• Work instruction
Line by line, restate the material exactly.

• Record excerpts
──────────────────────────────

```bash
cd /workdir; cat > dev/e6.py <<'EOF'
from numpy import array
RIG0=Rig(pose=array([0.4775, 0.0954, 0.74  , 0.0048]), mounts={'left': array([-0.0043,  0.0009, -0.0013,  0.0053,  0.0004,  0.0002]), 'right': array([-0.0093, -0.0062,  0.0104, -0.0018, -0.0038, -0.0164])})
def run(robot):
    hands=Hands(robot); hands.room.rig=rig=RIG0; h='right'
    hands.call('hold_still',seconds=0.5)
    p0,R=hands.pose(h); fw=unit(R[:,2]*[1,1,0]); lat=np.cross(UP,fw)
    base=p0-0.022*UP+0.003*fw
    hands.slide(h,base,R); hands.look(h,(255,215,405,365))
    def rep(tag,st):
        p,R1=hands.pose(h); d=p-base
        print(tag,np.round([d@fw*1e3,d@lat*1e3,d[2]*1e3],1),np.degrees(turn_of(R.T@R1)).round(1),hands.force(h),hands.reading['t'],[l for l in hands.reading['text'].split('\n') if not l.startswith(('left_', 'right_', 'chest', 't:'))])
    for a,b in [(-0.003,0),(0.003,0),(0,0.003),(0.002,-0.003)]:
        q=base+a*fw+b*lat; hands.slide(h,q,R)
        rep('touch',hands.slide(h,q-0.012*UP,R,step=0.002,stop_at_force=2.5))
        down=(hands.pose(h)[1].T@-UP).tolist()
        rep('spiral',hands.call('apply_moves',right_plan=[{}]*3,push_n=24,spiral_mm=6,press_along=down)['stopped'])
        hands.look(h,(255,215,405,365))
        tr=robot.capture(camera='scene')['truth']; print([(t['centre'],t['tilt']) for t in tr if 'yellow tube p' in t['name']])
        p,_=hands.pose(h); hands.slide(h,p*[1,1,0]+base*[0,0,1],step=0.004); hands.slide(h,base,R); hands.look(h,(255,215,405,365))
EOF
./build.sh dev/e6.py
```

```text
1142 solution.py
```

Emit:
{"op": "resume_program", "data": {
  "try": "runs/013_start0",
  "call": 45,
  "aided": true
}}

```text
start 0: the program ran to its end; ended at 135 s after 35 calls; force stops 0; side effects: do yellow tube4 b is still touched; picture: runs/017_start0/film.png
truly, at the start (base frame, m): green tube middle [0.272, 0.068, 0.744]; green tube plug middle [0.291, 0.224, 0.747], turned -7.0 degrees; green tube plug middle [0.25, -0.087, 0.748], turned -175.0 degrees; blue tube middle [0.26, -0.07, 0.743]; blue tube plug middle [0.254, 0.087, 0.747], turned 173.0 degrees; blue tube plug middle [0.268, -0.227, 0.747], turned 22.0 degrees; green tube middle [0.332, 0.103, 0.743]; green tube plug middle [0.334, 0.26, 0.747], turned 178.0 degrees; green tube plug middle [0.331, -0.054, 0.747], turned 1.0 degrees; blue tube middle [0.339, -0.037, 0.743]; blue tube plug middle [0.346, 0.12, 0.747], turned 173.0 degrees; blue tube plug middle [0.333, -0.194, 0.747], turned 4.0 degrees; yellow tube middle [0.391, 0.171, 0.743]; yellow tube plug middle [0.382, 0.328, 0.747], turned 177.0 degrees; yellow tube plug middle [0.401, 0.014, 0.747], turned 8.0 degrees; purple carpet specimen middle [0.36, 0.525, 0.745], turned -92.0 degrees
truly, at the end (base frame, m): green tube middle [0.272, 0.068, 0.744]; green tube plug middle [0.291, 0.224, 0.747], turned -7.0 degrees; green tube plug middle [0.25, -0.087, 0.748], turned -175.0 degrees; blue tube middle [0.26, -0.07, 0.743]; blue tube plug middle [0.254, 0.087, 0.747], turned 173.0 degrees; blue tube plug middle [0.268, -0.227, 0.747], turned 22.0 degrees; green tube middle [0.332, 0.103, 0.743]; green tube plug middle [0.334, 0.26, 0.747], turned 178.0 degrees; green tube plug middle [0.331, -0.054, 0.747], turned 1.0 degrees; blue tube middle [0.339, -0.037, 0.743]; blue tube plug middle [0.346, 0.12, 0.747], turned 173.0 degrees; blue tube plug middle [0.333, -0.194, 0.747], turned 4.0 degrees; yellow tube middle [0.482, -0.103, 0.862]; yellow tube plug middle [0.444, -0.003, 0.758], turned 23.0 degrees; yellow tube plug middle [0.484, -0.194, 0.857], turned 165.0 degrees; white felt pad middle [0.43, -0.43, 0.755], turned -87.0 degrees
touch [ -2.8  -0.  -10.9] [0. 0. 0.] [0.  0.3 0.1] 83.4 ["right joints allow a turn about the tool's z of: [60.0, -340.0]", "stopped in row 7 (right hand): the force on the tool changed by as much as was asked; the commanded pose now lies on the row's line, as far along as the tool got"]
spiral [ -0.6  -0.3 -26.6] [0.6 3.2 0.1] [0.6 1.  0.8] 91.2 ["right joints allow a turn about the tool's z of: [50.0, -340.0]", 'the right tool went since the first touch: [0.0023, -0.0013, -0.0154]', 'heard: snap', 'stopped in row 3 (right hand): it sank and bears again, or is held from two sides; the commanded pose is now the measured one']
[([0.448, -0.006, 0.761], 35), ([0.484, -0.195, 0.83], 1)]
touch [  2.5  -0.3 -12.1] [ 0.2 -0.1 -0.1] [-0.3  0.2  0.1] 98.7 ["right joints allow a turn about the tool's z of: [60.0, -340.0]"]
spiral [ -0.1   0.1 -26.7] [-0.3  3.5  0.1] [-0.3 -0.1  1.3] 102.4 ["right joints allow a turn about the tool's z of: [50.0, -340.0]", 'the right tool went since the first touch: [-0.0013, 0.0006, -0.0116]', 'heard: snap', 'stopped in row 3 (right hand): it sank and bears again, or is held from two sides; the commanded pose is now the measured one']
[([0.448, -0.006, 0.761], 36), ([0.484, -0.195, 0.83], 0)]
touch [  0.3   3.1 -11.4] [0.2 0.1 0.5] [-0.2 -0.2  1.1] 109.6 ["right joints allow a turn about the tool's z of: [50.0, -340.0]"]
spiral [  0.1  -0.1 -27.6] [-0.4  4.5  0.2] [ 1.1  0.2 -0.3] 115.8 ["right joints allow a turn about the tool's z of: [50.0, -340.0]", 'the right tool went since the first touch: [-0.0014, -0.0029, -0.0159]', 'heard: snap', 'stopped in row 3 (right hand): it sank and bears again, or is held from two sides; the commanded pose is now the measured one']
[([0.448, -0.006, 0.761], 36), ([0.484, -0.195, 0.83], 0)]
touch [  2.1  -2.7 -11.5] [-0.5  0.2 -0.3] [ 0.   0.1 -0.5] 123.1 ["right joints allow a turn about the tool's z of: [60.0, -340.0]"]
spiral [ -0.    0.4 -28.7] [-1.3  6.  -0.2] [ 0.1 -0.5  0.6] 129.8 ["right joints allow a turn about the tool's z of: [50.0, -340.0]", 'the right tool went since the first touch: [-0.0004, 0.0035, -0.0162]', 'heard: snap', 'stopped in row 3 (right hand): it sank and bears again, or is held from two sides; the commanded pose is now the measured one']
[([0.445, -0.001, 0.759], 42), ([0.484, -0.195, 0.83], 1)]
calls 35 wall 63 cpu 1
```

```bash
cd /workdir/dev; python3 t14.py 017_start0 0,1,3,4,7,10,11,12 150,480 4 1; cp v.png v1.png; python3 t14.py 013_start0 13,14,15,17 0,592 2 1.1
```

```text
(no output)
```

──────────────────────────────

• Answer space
```bash
cd /workdir; cat > dev/e6.py <<'EOF'
from numpy import array
RIG0=Rig(pose=array([0.4775, 0.0954, 0.74  , 0.0048]), mounts={'left': array([-0.0043,  0.0009, -0.0013,  0.0053,  0.0004,  0.0002]), 'right': array([-0.0093, -0.0062,  0.0104, -0.0018, -0.0038, -0.0164])})
def run(robot):
    hands=Hands(robot); hands.room.rig=rig=RIG0; h='right'
    hands.call('hold_still',seconds=0.5)
    p0,R=hands.pose(h); fw=unit(R[:,2]*[1,1,0]); lat=np.cross(UP,fw)
    base=p0-0.022*UP+0.003*fw
    hands.slide(h,base,R); hands.look(h,(255,215,405,365))
    def rep(tag,st):
        p,R1=hands.pose(h); d=p-base
        print(tag,np.round([d@fw*1e3,d@lat*1e3,d[2]*1e3],1),np.degrees(turn_of(R.T@R1)).round(1),hands.force(h),hands.reading['t'],[l for l in hands.reading['text'].split('\n') if not l.startswith(('left_', 'right_', 'chest', 't:'))])
    for a,b in [(-0.003,0),(0.003,0),(0,0.003),(0.002,-0.003)]:
        q=base+a*fw+b*lat; hands.slide(h,q,R)
        rep('touch',hands.slide(h,q-0.012*UP,R,step=0.002,stop_at_force=2.5))
        down=(hands.pose(h)[1].T@-UP).tolist()
        rep('spiral',hands.call('apply_moves',right_plan=[{}]*3,push_n=24,spiral_mm=6,press_along=down)['stopped'])
        hands.look(h,(255,215,405,365))
        tr=robot.capture(camera='scene')['truth']; print([(t['centre'],t['tilt']) for t in tr if 'yellow tube p' in t['name']])
        p,_=hands.pose(h); hands.slide(h,p*[1,1,0]+base*[0,0,1],step=0.004); hands.slide(h,base,R); hands.look(h,(255,215,405,365))
EOF
./build.sh dev/e6.py
```

```text
1142 solution.py
```

Emit:
{"op": "resume_program", "data": {
  "try": "runs/013_start0",
  "call": 45,
  "aided": true
}}

```text
start 0: the program ran to its end; ended at 135 s after 35 calls; force stops 0; side effects: do yellow tube4 b is still touched; picture: runs/017_start0/film.png
truly, at the start (base frame, m): green tube middle [0.272, 0.068, 0.744]; green tube plug middle [0.291, 0.224, 0.747], turned -7.0 degrees; green tube plug middle [0.25, -0.087, 0.748], turned -175.0 degrees; blue tube middle [0.26, -0.07, 0.743]; blue tube plug middle [0.254, 0.087, 0.747], turned 173.0 degrees; blue tube plug middle [0.268, -0.227, 0.747], turned 22.0 degrees; green tube middle [0.332, 0.103, 0.743]; green tube plug middle [0.334, 0.26, 0.747], turned 178.0 degrees; green tube plug middle [0.331, -0.054, 0.747], turned 1.0 degrees; blue tube middle [0.339, -0.037, 0.743]; blue tube plug middle [0.346, 0.12, 0.747], turned 173.0 degrees; blue tube plug middle [0.333, -0.194, 0.747], turned 4.0 degrees; yellow tube middle [0.391, 0.171, 0.743]; yellow tube plug middle [0.382, 0.328, 0.747], turned 177.0 degrees; yellow tube plug middle [0.401, 0.014, 0.747], turned 8.0 degrees; purple carpet specimen middle [0.36, 0.525, 0.745], turned -92.0 degrees
truly, at the end (base frame, m): green tube middle [0.272, 0.068, 0.744]; green tube plug middle [0.291, 0.224, 0.747], turned -7.0 degrees; green tube plug middle [0.25, -0.087, 0.748], turned -175.0 degrees; blue tube middle [0.26, -0.07, 0.743]; blue tube plug middle [0.254, 0.087, 0.747], turned 173.0 degrees; blue tube plug middle [0.268, -0.227, 0.747], turned 22.0 degrees; green tube middle [0.332, 0.103, 0.743]; green tube plug middle [0.334, 0.26, 0.747], turned 178.0 degrees; green tube plug middle [0.331, -0.054, 0.747], turned 1.0 degrees; blue tube middle [0.339, -0.037, 0.743]; blue tube plug middle [0.346, 0.12, 0.747], turned 173.0 degrees; blue tube plug middle [0.333, -0.194, 0.747], turned 4.0 degrees; yellow tube middle [0.482, -0.103, 0.862]; yellow tube plug middle [0.444, -0.003, 0.758], turned 23.0 degrees; yellow tube plug middle [0.484, -0.194, 0.857], turned 165.0 degrees; white felt pad middle [0.43, -0.43, 0.755], turned -87.0 degrees
touch [ -2.8  -0.  -10.9] [0. 0. 0.] [0.  0.3 0.1] 83.4 ["right joints allow a turn about the tool's z of: [60.0, -340.0]", "stopped in row 7 (right hand): the force on the tool changed by as much as was asked; the commanded pose now lies on the row's line, as far along as the tool got"]
spiral [ -0.6  -0.3 -26.6] [0.6 3.2 0.1] [0.6 1.  0.8] 91.2 ["right joints allow a turn about the tool's z of: [50.0, -340.0]", 'the right tool went since the first touch: [0.0023, -0.0013, -0.0154]', 'heard: snap', 'stopped in row 3 (right hand): it sank and bears again, or is held from two sides; the commanded pose is now the measured one']
[([0.448, -0.006, 0.761], 35), ([0.484, -0.195, 0.83], 1)]
touch [  2.5  -0.3 -12.1] [ 0.2 -0.1 -0.1] [-0.3  0.2  0.1] 98.7 ["right joints allow a turn about the tool's z of: [60.0, -340.0]"]
spiral [ -0.1   0.1 -26.7] [-0.3  3.5  0.1] [-0.3 -0.1  1.3] 102.4 ["right joints allow a turn about the tool's z of: [50.0, -340.0]", 'the right tool went since the first touch: [-0.0013, 0.0006, -0.0116]', 'heard: snap', 'stopped in row 3 (right hand): it sank and bears again, or is held from two sides; the commanded pose is now the measured one']
[([0.448, -0.006, 0.761], 36), ([0.484, -0.195, 0.83], 0)]
touch [  0.3   3.1 -11.4] [0.2 0.1 0.5] [-0.2 -0.2  1.1] 109.6 ["right joints allow a turn about the tool's z of: [50.0, -340.0]"]
spiral [  0.1  -0.1 -27.6] [-0.4  4.5  0.2] [ 1.1  0.2 -0.3] 115.8 ["right joints allow a turn about the tool's z of: [50.0, -340.0]", 'the right tool went since the first touch: [-0.0014, -0.0029, -0.0159]', 'heard: snap', 'stopped in row 3 (right hand): it sank and bears again, or is held from two sides; the commanded pose is now the measured one']
[([0.448, -0.006, 0.761], 36), ([0.484, -0.195, 0.83], 0)]
touch [  2.1  -2.7 -11.5] [-0.5  0.2 -0.3] [ 0.   0.1 -0.5] 123.1 ["right joints allow a turn about the tool's z of: [60.0, -340.0]"]
spiral [ -0.    0.4 -28.7] [-1.3  6.  -0.2] [ 0.1 -0.5  0.6] 129.8 ["right joints allow a turn about the tool's z of: [50.0, -340.0]", 'the right tool went since the first touch: [-0.0004, 0.0035, -0.0162]', 'heard: snap', 'stopped in row 3 (right hand): it sank and bears again, or is held from two sides; the commanded pose is now the measured one']
[([0.445, -0.001, 0.759], 42), ([0.484, -0.195, 0.83], 1)]
calls 35 wall 63 cpu 1
```

```bash
cd /workdir/dev; python3 t14.py 017_start0 0,1,3,4,7,10,11,12 150,480 4 1; cp v.png v1.png; python3 t14.py 013_start0 13,14,15,17 0,592 2 1.1
```

```text
(no output)
```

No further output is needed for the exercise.